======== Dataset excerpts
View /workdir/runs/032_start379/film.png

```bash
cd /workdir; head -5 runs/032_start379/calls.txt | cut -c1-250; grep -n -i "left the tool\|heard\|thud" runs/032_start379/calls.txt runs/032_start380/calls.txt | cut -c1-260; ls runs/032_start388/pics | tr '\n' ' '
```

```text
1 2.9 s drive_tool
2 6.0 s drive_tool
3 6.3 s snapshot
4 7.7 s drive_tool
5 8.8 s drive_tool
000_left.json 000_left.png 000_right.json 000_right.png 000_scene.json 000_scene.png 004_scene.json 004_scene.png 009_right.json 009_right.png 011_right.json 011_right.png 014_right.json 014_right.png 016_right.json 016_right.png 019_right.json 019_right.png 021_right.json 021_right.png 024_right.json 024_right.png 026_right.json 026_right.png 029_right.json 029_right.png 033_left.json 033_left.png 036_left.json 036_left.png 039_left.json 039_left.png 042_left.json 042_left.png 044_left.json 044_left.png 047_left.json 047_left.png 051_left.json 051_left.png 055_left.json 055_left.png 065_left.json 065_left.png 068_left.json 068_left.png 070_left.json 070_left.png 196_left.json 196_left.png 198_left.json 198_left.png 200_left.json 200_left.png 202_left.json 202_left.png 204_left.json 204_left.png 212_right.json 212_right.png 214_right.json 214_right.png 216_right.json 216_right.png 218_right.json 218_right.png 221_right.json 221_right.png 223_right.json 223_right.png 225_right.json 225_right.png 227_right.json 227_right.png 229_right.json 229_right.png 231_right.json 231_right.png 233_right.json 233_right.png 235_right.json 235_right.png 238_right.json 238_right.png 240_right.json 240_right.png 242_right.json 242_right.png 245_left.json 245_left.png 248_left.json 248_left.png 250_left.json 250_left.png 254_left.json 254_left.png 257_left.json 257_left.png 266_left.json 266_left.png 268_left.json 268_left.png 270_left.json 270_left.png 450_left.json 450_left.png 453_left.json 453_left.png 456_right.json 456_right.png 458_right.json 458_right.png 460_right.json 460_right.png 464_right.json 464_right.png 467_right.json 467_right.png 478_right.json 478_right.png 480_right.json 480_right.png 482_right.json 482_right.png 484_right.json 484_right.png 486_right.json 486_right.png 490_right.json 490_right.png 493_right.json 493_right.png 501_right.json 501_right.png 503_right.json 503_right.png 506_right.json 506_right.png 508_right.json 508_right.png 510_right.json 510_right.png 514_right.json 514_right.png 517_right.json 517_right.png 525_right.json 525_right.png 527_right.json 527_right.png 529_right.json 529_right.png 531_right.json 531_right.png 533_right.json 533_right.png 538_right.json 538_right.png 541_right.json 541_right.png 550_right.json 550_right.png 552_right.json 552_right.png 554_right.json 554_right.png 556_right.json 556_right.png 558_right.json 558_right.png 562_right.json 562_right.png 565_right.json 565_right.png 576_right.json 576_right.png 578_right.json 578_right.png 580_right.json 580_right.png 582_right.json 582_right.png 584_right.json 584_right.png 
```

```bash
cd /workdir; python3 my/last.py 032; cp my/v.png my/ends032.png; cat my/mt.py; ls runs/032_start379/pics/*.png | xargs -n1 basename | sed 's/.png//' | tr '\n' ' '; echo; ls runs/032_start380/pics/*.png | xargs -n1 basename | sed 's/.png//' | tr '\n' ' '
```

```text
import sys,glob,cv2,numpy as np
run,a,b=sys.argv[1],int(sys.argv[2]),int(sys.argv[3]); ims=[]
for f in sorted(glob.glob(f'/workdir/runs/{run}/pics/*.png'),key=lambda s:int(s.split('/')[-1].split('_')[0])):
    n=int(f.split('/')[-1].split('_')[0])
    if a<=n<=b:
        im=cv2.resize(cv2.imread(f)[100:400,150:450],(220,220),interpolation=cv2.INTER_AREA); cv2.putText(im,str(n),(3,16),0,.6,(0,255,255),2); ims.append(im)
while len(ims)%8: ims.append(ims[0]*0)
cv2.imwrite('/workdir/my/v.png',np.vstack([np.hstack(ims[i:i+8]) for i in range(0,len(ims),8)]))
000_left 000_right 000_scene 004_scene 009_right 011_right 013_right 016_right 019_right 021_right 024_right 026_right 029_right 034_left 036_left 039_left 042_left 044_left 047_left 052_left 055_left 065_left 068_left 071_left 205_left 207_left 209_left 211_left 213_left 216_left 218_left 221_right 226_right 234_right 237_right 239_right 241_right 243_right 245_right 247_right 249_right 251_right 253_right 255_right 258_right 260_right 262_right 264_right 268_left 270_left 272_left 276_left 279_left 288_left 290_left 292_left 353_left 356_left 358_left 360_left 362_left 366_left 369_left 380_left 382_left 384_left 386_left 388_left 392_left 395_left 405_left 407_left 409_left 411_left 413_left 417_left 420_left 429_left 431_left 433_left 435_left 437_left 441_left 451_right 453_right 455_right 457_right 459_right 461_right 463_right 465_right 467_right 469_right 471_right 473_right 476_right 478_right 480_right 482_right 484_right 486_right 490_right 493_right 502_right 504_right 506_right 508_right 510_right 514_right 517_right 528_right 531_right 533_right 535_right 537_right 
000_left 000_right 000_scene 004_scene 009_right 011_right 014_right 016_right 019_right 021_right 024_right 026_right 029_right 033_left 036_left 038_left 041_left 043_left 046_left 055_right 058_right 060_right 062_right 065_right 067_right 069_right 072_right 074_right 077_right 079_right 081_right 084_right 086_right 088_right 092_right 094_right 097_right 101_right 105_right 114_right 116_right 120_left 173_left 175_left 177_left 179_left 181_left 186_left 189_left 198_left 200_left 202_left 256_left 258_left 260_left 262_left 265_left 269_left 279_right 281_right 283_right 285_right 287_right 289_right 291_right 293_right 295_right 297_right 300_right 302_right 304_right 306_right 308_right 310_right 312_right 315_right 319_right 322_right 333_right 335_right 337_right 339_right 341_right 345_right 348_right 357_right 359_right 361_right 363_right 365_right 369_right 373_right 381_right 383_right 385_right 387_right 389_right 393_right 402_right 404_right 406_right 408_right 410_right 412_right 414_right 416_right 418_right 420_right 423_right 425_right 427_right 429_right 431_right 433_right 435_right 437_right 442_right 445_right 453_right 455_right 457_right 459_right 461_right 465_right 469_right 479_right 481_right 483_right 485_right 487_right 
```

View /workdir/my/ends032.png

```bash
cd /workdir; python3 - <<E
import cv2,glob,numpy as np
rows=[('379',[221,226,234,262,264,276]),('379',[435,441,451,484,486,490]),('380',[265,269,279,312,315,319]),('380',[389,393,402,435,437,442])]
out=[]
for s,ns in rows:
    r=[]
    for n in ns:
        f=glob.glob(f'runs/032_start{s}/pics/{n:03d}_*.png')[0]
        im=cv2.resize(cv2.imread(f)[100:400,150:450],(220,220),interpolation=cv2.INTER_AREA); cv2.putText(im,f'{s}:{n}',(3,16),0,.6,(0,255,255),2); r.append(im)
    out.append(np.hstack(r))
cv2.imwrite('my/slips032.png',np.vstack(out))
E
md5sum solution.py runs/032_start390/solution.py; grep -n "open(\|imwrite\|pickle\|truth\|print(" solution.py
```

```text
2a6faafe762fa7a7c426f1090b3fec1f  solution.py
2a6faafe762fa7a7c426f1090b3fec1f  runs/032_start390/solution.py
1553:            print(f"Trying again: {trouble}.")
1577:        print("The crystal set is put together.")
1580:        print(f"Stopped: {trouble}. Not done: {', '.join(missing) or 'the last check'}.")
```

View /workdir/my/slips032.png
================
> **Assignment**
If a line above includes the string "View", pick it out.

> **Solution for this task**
View /workdir/runs/032_start379/film.png
View /workdir/my/ends032.png
View /workdir/my/slips032.png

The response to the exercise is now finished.